GAMA urges focus on day-to-day eVTOL infrastructure and maintenance

Avatar for Aaron KarpBy Aaron Karp | February 13, 2023

Estimated reading time 4 minutes, 35 seconds.

While there is a great deal of hype surrounding new advanced air mobility technology, the expected service entry of eVTOL aircraft this decade will require developing lower profile day-to-day infrastructure and maintenance processes, a General Aviation Manufacturers Association (GAMA) official cautioned.

With companies like Joby and Archer expecting to start air taxi services by 2025, GAMA warns that not only do vertiport facilities need to be ready to handle eVTOLs by the middle of the decade, they must also be designed to manage high frequency operations in the future.
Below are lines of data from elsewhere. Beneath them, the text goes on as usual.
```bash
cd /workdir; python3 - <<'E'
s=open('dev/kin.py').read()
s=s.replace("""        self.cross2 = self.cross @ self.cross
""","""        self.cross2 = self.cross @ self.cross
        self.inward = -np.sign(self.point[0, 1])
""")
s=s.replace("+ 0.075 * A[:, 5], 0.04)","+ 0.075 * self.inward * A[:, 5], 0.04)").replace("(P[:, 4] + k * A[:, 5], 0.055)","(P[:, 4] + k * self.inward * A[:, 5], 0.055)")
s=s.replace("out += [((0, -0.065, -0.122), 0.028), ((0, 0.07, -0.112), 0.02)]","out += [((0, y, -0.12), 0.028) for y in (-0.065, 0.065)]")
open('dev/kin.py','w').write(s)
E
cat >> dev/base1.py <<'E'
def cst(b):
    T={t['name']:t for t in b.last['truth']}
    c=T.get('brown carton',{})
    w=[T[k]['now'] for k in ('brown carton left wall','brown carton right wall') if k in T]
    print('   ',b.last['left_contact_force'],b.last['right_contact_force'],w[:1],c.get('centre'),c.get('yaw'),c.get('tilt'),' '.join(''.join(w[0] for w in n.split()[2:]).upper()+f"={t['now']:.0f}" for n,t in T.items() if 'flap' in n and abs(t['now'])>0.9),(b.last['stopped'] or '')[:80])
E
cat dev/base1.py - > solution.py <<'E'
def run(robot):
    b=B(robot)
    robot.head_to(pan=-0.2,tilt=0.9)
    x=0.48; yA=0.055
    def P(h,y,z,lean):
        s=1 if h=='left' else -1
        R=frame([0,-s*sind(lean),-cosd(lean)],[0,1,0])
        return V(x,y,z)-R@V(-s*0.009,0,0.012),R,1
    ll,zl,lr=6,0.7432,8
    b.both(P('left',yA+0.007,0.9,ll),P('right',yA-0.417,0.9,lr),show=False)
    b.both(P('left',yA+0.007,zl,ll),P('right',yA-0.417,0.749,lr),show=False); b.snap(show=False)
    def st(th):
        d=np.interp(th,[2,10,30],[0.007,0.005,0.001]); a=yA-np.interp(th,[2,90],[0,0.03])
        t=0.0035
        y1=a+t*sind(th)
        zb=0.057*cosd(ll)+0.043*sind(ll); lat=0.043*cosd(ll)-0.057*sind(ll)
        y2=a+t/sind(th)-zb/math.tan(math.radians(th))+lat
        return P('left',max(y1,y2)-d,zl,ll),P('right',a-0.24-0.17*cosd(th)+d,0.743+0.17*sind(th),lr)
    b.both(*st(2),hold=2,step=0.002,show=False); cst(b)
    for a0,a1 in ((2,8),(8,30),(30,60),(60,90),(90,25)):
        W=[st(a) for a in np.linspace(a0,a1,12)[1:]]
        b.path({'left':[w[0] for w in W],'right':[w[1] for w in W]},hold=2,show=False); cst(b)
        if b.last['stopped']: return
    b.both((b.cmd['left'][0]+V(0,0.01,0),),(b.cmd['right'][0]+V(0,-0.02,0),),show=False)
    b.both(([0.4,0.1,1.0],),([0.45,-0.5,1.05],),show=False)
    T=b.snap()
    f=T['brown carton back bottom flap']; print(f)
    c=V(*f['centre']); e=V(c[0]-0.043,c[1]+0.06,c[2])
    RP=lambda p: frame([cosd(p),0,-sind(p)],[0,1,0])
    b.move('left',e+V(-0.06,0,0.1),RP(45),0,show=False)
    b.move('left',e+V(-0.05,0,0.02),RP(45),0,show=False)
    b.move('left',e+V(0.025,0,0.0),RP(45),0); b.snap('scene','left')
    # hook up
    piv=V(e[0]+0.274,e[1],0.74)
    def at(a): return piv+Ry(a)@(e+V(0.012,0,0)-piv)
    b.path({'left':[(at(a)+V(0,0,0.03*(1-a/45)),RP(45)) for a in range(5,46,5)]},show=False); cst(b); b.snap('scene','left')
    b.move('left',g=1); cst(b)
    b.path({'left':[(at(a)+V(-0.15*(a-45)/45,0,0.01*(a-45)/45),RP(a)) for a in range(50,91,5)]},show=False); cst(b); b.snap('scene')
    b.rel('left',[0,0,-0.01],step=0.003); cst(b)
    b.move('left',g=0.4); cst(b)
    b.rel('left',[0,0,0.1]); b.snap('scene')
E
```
Uber Image

“Advanced air mobility really is going to come in stages,” Dave Dunning, GAMA’s director of global innovation and policy, said during a presentation at the Vertical Flight Society’s (VFS) eVTOL Symposium in Mesa, Arizona. “I think prioritization and sequencing is very important right now. Why? In order for us to move efficiently from the near term to that future advanced stage of more automated aircraft at a much higher tempo of operations, we need to enable the here and now first. That means we need to appropriately bucket and sequence our planning in a way that we can cross each bridge efficiently.”

He emphasized that regulations and standards regarding autonomous flying — the eventual goal of most eVTOL developers — are a secondary priority initially because the first vehicles entering service will be piloted.

“Near term, we’re speaking about operations and compliance with applicable regulations covering certificated pilots onboard the aircraft [operating] in all classes of airspace,” Dunning said. “What do we need to tackle here and now?”

To clear the path for eVTOL’s service entry — Joby Aviation and Archer Aviation are both planning to bring air taxis to market by 2025 — the new types of aircraft will have to be “equipped with communications, navigation and surveillance capability that’s consistent with traditional airspace and operational regulatory requirements … and conforming to current air traffic control infrastructure,” Dunning explained. “For the near term, as we think about developing infrastructure and new standards, we’re very focused on vertiports and landing and takeoff facilities.”

Such facilities will have to be ready to handle eVTOLs as soon as 2025, but also must be designed with a view toward managing high frequency operations in the future, Dunning said.

“What ground infrastructure is going to be required to enable, not only the initial entry into service, but those future states in five to 10 years when we’re looking at a much higher tempo of operations?” he said.

Aircraft charging stations are a critical element, and maintenance standards need to be established as well, Dunning said.

“[If] you’re working at a fixed-base operator and you’re bringing in these aircraft on a daily basis, how do you safely handle this aircraft? How do you safely work with these high voltage electric systems?” he said.

Also needed are routine and standard eVTOL battery testing procedures and rescue and firefighting plans in the case of an emergency.

“This may be seemingly obvious material, but you can’t get to the finish line and then realize, ‘I took that for granted and now I have a problem.’ Battery testing, rescue and firefighting all need to go into the near-term bucket as additional areas of standards development [for eVTOLs],” Dunning said.